To be successful in the Spanish market of fresh fruit and vegetables, having a clear understanding of the competition landscape at the country, company and product level is key.
Which countries are you competing with?
The main non-European countries that you will be competing with are Morocco, Peru, Costa Rica, Brazil, Chile and South Africa. You should also take European suppliers and internal production into account, particularly to determine the right time of the year to enter the Spanish market
Source: ITC Trade Map, August 2024
Morocco: an attractive harvest period and nearby origin
Morocco is the leading non-European supplier of fresh fruit and vegetables to Spain and the EU. Its geographical proximity and favourable climate allows for a longer harvest period. This makes Morocco a strategic partner for fresh produce. Many Spanish producers are integrating their production with Morocco by investing in plantations. This makes it more difficult for nearby suppliers to compete with Morocco.
Spain’s imports from Morocco grew at an average rate of 5.6% over the past 5 years, reaching a value of €900 million. In 2023, the most imported products were berries – mainly raspberries (23%) and blueberries (17%). These were followed by fresh or chilled beans (16%), fresh or chilled fruits of the genus Capsicum or Pimenta (11%) and tomatoes (9%). Avocados come next and were the fastest-growing product over the past five years, with an average yearly growth rate of 28%. Blueberries also grew at a high average annual rate over the past five years (14%).
Looking ahead, Morocco’s main challenge is ensuring it meets the European legal requirements and environmental standards. Despite the continuous efforts to meet EU regulations, Moroccan products have faced accusations from Spanish and European producers of inferior product quality and non-compliance.
Tensions between Moroccan and European producers have escalated driven by the perception of Moroccan produce as a competitive threat. In early 2024, Moroccan trucks loaded with fresh produce were attacked by Spanish and French producers, damaging the produce and resulting in customer penalties for Moroccan exporters.
Peru: diverse range of high-in-demand fruit and vegetables
Peru is the second-largest supplier to the Spanish market. It has nearly doubled its export value over the past five years, reaching €479 million in 2023.
More than half of its fresh produce exports to Spain are avocados, which have more than doubled over the past five years. Grapes are the second most-exported fruit, accounting for 12% of the total imported value, followed by asparagus (10%) and mangoes (9%). Products such as blueberries and citrus fruits (mainly mandarins) have experienced high growth. Peru is also the main onion supplier to Spain, reaching €30 million in 2023.
Peru's strengths lie in its diverse range of high-demand fruits and growing focus on vegetable exports. Moreover, Spanish buyers and Peruvian exporters share Spanish as a language. This facilitates doing business and establishing a relationship, which is important for Spanish buyers. Peru is not only a leading exporter to Spain, but it is also one of the leading worldwide exporters. The country wants to position itself as the world’s eighth-biggest exporter of fruits.
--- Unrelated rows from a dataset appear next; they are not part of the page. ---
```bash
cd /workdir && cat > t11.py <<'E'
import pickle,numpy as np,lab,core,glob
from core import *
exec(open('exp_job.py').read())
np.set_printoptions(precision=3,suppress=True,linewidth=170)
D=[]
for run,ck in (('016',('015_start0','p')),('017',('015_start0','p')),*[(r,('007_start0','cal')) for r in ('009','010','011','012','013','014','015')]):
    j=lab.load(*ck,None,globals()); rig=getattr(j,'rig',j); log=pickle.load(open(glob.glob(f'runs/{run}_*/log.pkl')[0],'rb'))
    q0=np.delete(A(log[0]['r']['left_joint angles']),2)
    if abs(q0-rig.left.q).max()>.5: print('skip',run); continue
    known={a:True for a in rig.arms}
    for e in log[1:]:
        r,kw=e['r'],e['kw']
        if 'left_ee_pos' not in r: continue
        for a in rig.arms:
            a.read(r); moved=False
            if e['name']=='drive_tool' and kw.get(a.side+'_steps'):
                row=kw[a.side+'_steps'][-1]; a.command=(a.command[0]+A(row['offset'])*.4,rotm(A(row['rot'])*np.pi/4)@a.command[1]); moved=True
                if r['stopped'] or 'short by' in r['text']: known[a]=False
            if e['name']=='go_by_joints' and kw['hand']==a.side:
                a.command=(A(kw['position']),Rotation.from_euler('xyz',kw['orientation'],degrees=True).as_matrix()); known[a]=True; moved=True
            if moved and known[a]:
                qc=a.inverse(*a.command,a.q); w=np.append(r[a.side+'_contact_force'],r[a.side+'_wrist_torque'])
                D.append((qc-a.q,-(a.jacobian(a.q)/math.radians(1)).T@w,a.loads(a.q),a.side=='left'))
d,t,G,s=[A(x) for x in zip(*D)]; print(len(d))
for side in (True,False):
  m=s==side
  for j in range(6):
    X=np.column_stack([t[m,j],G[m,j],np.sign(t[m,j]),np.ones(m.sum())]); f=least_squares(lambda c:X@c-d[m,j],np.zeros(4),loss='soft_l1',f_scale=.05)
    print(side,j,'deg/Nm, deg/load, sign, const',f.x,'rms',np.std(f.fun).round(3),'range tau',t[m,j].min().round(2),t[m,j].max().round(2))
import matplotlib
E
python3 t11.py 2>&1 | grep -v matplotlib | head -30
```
Peruvian produce is well-regarded for its quality and variety, enhancing its image in the European market.
Peru’s challenges include logistical issues and competition from other tropical fruit producers. Severe climate conditions such as a warm winter, heavy rainfall and floods may affect the country and the market expectations for upcoming seasons. Economic paralysis due to political unrest is also part of Peru’s challenges in maintaining its reliability and trust in the European market.
Costa Rica: an established banana and pineapple supplier
In 2023, Spanish imports from Costa Rica reached €275 million. Costa Rica is a leading supplier of bananas and pineapples, which together accounted for 95% of the total import value. Pineapple imports hit €133 million, and bananas reached €127 million. Despite the focus on fruits, vegetables have shown moderate growth over the past five years, including roots and tubers such as cassavas and eddoes. Cassavas were the third most imported fresh produce from Costa Rica, with imports of €11.5 million in 2023.
Figure 8: Exhibitor from Costa Rica at Fruit Attraction 2023, showcasing roots and tubers and red pitahayas
Source: Dana Chahin
Costa Rica is a relevant competitor for pineapple suppliers from different origins, as its produce is very well-positioned in the market. But importers from Spain have shown interest in new origins because of Costa Rica’s vulnerability to climate change and Spain's high dependency on pineapples from Costa Rica. The challenge for exporters from other countries is to offer a similar product in terms of sweetness, size, and ripeness.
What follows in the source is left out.